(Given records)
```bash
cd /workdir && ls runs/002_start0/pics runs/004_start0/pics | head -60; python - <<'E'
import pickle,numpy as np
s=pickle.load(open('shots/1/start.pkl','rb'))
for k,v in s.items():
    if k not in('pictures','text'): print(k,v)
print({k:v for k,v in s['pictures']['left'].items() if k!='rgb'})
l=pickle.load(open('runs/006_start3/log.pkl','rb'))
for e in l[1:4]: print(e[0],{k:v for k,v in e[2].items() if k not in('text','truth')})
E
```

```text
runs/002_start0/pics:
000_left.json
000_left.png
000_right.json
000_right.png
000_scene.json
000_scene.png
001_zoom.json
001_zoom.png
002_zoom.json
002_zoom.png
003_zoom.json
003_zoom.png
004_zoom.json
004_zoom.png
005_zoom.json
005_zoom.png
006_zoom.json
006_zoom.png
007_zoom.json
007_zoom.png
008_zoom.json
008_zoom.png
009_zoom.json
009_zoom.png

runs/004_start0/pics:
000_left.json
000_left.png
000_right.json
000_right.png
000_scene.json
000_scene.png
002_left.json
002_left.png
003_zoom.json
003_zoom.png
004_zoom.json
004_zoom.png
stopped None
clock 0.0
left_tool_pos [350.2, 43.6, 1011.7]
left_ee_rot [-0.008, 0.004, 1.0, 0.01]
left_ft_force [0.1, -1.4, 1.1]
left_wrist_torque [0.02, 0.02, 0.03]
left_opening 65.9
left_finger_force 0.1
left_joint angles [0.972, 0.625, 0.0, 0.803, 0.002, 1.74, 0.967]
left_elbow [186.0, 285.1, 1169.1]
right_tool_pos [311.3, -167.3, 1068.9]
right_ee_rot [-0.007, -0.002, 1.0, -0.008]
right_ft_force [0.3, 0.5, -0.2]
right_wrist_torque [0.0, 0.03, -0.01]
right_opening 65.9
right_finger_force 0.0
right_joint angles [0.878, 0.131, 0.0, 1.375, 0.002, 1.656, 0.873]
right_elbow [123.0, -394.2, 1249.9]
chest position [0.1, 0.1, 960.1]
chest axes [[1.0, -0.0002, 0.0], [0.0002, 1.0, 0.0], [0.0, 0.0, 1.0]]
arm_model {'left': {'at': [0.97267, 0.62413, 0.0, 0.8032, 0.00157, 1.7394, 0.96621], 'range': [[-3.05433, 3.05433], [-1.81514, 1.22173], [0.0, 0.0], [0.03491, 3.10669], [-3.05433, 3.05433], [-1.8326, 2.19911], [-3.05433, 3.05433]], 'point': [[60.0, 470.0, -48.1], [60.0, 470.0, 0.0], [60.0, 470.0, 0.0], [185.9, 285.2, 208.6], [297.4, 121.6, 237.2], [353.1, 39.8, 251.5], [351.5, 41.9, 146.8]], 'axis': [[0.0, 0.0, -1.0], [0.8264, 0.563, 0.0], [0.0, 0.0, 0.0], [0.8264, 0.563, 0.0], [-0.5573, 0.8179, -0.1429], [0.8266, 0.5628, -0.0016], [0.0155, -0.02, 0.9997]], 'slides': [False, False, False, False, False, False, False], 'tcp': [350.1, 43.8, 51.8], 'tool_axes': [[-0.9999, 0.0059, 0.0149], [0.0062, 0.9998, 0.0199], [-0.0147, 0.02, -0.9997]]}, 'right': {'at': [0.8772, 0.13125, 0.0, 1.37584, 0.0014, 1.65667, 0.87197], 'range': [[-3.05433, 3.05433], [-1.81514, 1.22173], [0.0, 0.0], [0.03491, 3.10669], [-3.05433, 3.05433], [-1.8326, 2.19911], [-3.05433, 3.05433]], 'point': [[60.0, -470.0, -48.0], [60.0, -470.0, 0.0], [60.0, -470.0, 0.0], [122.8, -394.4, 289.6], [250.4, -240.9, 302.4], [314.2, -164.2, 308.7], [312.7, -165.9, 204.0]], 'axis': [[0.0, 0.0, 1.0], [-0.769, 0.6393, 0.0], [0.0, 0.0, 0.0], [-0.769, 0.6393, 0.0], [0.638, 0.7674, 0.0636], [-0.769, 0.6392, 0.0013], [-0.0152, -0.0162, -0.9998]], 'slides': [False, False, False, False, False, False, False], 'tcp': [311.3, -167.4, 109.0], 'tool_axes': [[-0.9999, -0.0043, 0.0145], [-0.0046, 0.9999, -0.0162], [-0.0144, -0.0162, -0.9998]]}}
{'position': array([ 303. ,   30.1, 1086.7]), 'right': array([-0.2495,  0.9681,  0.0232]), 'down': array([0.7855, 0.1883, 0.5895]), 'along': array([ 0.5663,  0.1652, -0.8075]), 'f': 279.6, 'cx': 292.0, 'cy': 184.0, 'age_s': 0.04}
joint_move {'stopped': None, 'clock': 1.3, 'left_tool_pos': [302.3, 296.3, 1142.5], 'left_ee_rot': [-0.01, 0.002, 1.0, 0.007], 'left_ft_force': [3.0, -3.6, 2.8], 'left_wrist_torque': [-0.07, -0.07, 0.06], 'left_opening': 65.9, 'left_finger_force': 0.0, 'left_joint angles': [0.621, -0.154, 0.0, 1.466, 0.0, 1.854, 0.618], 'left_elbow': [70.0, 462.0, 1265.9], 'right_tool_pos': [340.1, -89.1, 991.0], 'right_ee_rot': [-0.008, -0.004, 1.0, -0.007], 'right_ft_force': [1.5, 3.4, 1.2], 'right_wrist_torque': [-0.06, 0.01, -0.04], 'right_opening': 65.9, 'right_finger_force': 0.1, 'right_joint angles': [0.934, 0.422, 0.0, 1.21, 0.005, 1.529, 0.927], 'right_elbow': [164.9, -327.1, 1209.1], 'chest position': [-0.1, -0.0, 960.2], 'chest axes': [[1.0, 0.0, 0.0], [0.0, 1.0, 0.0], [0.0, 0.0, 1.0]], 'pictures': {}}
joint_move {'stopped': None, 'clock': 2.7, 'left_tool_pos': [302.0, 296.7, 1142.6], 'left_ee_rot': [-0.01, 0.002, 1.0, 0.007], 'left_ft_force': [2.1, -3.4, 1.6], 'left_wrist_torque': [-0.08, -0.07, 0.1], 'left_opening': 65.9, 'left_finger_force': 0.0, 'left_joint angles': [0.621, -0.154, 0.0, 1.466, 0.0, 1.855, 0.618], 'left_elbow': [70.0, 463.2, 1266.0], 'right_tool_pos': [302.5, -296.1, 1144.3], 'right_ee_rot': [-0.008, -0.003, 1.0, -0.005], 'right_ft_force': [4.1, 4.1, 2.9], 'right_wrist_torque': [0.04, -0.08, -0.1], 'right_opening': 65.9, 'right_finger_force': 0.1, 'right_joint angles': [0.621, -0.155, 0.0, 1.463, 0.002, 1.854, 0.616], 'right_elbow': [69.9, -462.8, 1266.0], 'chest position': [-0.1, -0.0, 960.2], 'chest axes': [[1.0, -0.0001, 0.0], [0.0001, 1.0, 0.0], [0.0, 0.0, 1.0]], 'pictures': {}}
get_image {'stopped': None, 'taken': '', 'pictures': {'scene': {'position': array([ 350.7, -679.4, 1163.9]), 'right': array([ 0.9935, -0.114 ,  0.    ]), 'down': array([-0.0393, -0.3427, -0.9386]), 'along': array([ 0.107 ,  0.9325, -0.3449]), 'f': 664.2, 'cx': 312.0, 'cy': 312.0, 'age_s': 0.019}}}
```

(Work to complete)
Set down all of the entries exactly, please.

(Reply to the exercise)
```bash
cd /workdir && ls runs/002_start0/pics runs/004_start0/pics | head -60; python - <<'E'
import pickle,numpy as np
s=pickle.load(open('shots/1/start.pkl','rb'))
for k,v in s.items():
    if k not in('pictures','text'): print(k,v)
print({k:v for k,v in s['pictures']['left'].items() if k!='rgb'})
l=pickle.load(open('runs/006_start3/log.pkl','rb'))
for e in l[1:4]: print(e[0],{k:v for k,v in e[2].items() if k not in('text','truth')})
E
```

```text
runs/002_start0/pics:
000_left.json
000_left.png
000_right.json
000_right.png
000_scene.json
000_scene.png
001_zoom.json
001_zoom.png
002_zoom.json
002_zoom.png
003_zoom.json
003_zoom.png
004_zoom.json
004_zoom.png
005_zoom.json
005_zoom.png
006_zoom.json
006_zoom.png
007_zoom.json
007_zoom.png
008_zoom.json
008_zoom.png
009_zoom.json
009_zoom.png

runs/004_start0/pics:
000_left.json
000_left.png
000_right.json
000_right.png
000_scene.json
000_scene.png
002_left.json
002_left.png
003_zoom.json
003_zoom.png
004_zoom.json
004_zoom.png
stopped None
clock 0.0
left_tool_pos [350.2, 43.6, 1011.7]
left_ee_rot [-0.008, 0.004, 1.0, 0.01]
left_ft_force [0.1, -1.4, 1.1]
left_wrist_torque [0.02, 0.02, 0.03]
left_opening 65.9
left_finger_force 0.1
left_joint angles [0.972, 0.625, 0.0, 0.803, 0.002, 1.74, 0.967]
left_elbow [186.0, 285.1, 1169.1]
right_tool_pos [311.3, -167.3, 1068.9]
right_ee_rot [-0.007, -0.002, 1.0, -0.008]
right_ft_force [0.3, 0.5, -0.2]
right_wrist_torque [0.0, 0.03, -0.01]
right_opening 65.9
right_finger_force 0.0
right_joint angles [0.878, 0.131, 0.0, 1.375, 0.002, 1.656, 0.873]
right_elbow [123.0, -394.2, 1249.9]
chest position [0.1, 0.1, 960.1]
chest axes [[1.0, -0.0002, 0.0], [0.0002, 1.0, 0.0], [0.0, 0.0, 1.0]]
arm_model {'left': {'at': [0.97267, 0.62413, 0.0, 0.8032, 0.00157, 1.7394, 0.96621], 'range': [[-3.05433, 3.05433], [-1.81514, 1.22173], [0.0, 0.0], [0.03491, 3.10669], [-3.05433, 3.05433], [-1.8326, 2.19911], [-3.05433, 3.05433]], 'point': [[60.0, 470.0, -48.1], [60.0, 470.0, 0.0], [60.0, 470.0, 0.0], [185.9, 285.2, 208.6], [297.4, 121.6, 237.2], [353.1, 39.8, 251.5], [351.5, 41.9, 146.8]], 'axis': [[0.0, 0.0, -1.0], [0.8264, 0.563, 0.0], [0.0, 0.0, 0.0], [0.8264, 0.563, 0.0], [-0.5573, 0.8179, -0.1429], [0.8266, 0.5628, -0.0016], [0.0155, -0.02, 0.9997]], 'slides': [False, False, False, False, False, False, False], 'tcp': [350.1, 43.8, 51.8], 'tool_axes': [[-0.9999, 0.0059, 0.0149], [0.0062, 0.9998, 0.0199], [-0.0147, 0.02, -0.9997]]}, 'right': {'at': [0.8772, 0.13125, 0.0, 1.37584, 0.0014, 1.65667, 0.87197], 'range': [[-3.05433, 3.05433], [-1.81514, 1.22173], [0.0, 0.0], [0.03491, 3.10669], [-3.05433, 3.05433], [-1.8326, 2.19911], [-3.05433, 3.05433]], 'point': [[60.0, -470.0, -48.0], [60.0, -470.0, 0.0], [60.0, -470.0, 0.0], [122.8, -394.4, 289.6], [250.4, -240.9, 302.4], [314.2, -164.2, 308.7], [312.7, -165.9, 204.0]], 'axis': [[0.0, 0.0, 1.0], [-0.769, 0.6393, 0.0], [0.0, 0.0, 0.0], [-0.769, 0.6393, 0.0], [0.638, 0.7674, 0.0636], [-0.769, 0.6392, 0.0013], [-0.0152, -0.0162, -0.9998]], 'slides': [False, False, False, False, False, False, False], 'tcp': [311.3, -167.4, 109.0], 'tool_axes': [[-0.9999, -0.0043, 0.0145], [-0.0046, 0.9999, -0.0162], [-0.0144, -0.0162, -0.9998]]}}
{'position': array([ 303. ,   30.1, 1086.7]), 'right': array([-0.2495,  0.9681,  0.0232]), 'down': array([0.7855, 0.1883, 0.5895]), 'along': array([ 0.5663,  0.1652, -0.8075]), 'f': 279.6, 'cx': 292.0, 'cy': 184.0, 'age_s': 0.04}
joint_move {'stopped': None, 'clock': 1.3, 'left_tool_pos': [302.3, 296.3, 1142.5], 'left_ee_rot': [-0.01, 0.002, 1.0, 0.007], 'left_ft_force': [3.0, -3.6, 2.8], 'left_wrist_torque': [-0.07, -0.07, 0.06], 'left_opening': 65.9, 'left_finger_force': 0.0, 'left_joint angles': [0.621, -0.154, 0.0, 1.466, 0.0, 1.854, 0.618], 'left_elbow': [70.0, 462.0, 1265.9], 'right_tool_pos': [340.1, -89.1, 991.0], 'right_ee_rot': [-0.008, -0.004, 1.0, -0.007], 'right_ft_force': [1.5, 3.4, 1.2], 'right_wrist_torque': [-0.06, 0.01, -0.04], 'right_opening': 65.9, 'right_finger_force': 0.1, 'right_joint angles': [0.934, 0.422, 0.0, 1.21, 0.005, 1.529, 0.927], 'right_elbow': [164.9, -327.1, 1209.1], 'chest position': [-0.1, -0.0, 960.2], 'chest axes': [[1.0, 0.0, 0.0], [0.0, 1.0, 0.0], [0.0, 0.0, 1.0]], 'pictures': {}}
joint_move {'stopped': None, 'clock': 2.7, 'left_tool_pos': [302.0, 296.7, 1142.6], 'left_ee_rot': [-0.01, 0.002, 1.0, 0.007], 'left_ft_force': [2.1, -3.4, 1.6], 'left_wrist_torque': [-0.08, -0.07, 0.1], 'left_opening': 65.9, 'left_finger_force': 0.0, 'left_joint angles': [0.621, -0.154, 0.0, 1.466, 0.0, 1.855, 0.618], 'left_elbow': [70.0, 463.2, 1266.0], 'right_tool_pos': [302.5, -296.1, 1144.3], 'right_ee_rot': [-0.008, -0.003, 1.0, -0.005], 'right_ft_force': [4.1, 4.1, 2.9], 'right_wrist_torque': [0.04, -0.08, -0.1], 'right_opening': 65.9, 'right_finger_force': 0.1, 'right_joint angles': [0.621, -0.155, 0.0, 1.463, 0.002, 1.854, 0.616], 'right_elbow': [69.9, -462.8, 1266.0], 'chest position': [-0.1, -0.0, 960.2], 'chest axes': [[1.0, -0.0001, 0.0], [0.0001, 1.0, 0.0], [0.0, 0.0, 1.0]], 'pictures': {}}
get_image {'stopped': None, 'taken': '', 'pictures': {'scene': {'position': array([ 350.7, -679.4, 1163.9]), 'right': array([ 0.9935, -0.114 ,  0.    ]), 'down': array([-0.0393, -0.3427, -0.9386]), 'along': array([ 0.107 ,  0.9325, -0.3449]), 'f': 664.2, 'cx': 312.0, 'cy': 312.0, 'age_s': 0.019}}}
```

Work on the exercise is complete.